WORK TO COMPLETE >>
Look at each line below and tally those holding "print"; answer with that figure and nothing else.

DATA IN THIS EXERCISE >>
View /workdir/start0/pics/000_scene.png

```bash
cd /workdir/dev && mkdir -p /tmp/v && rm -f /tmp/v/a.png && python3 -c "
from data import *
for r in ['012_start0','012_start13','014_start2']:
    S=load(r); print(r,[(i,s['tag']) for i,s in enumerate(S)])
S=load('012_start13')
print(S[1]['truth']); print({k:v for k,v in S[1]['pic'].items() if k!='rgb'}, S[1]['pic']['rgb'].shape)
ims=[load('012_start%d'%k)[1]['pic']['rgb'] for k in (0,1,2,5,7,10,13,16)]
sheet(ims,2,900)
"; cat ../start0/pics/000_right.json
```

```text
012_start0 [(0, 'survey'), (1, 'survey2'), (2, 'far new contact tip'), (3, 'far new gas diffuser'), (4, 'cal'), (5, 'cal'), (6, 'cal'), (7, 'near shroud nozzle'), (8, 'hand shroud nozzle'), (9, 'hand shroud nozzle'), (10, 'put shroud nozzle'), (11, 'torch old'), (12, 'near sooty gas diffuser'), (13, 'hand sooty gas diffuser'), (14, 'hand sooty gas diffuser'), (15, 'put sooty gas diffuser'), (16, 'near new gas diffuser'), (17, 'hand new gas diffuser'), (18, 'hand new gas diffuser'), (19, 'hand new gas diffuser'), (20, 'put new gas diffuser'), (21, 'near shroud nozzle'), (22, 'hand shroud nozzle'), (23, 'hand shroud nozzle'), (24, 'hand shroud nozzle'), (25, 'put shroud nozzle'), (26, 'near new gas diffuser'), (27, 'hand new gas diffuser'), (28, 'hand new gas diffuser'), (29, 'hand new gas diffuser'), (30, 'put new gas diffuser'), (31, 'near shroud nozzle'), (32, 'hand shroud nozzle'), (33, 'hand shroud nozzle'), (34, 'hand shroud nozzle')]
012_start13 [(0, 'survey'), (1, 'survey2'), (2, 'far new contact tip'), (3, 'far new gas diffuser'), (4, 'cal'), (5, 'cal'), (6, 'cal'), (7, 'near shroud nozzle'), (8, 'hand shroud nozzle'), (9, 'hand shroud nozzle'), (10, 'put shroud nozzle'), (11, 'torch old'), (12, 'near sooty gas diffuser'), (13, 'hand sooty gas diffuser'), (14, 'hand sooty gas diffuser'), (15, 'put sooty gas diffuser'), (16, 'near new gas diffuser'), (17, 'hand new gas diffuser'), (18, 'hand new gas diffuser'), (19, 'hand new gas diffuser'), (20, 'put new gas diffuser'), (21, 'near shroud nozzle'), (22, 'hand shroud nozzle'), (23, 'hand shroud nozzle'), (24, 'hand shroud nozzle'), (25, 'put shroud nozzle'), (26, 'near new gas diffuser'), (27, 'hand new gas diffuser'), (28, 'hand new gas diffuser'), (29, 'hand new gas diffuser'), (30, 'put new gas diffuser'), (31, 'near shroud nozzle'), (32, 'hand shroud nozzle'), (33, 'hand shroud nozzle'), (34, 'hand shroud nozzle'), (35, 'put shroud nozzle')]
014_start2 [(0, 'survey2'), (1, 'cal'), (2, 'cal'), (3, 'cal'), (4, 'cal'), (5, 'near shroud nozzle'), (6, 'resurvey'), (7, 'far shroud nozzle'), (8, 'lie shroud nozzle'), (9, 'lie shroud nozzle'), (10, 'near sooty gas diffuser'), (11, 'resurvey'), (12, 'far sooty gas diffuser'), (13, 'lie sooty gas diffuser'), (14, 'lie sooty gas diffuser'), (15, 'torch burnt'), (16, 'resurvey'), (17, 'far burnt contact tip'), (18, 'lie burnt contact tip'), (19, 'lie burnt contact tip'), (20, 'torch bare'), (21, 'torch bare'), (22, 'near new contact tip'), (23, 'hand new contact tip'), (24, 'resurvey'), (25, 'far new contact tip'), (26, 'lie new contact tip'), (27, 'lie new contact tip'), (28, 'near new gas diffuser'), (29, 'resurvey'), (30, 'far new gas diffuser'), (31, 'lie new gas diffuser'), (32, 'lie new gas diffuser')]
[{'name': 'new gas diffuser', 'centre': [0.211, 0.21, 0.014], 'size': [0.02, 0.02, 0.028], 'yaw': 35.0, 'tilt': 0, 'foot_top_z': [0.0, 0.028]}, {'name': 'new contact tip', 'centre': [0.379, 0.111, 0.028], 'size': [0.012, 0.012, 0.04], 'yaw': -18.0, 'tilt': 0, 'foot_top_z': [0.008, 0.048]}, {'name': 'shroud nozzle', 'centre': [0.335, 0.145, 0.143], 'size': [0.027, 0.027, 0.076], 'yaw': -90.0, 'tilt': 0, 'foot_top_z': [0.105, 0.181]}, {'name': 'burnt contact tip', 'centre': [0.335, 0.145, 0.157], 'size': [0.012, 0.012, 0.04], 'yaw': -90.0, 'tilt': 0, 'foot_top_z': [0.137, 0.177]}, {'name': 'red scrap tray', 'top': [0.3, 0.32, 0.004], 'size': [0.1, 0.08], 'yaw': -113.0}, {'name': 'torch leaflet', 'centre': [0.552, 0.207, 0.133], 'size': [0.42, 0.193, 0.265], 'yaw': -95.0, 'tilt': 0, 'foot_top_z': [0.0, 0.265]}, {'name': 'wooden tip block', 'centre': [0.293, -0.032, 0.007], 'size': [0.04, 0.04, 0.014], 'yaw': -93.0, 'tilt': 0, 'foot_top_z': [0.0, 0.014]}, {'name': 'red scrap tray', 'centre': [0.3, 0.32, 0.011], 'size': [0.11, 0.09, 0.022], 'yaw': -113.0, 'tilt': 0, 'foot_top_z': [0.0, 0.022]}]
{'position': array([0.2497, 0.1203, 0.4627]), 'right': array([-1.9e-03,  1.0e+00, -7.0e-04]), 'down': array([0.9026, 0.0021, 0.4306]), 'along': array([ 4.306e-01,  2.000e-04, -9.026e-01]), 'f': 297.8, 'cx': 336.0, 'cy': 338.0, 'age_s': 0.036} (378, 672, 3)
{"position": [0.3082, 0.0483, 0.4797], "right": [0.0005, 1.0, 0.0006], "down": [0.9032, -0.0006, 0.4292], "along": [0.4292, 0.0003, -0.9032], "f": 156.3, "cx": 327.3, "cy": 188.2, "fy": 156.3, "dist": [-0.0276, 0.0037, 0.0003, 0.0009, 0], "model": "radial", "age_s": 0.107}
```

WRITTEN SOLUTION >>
2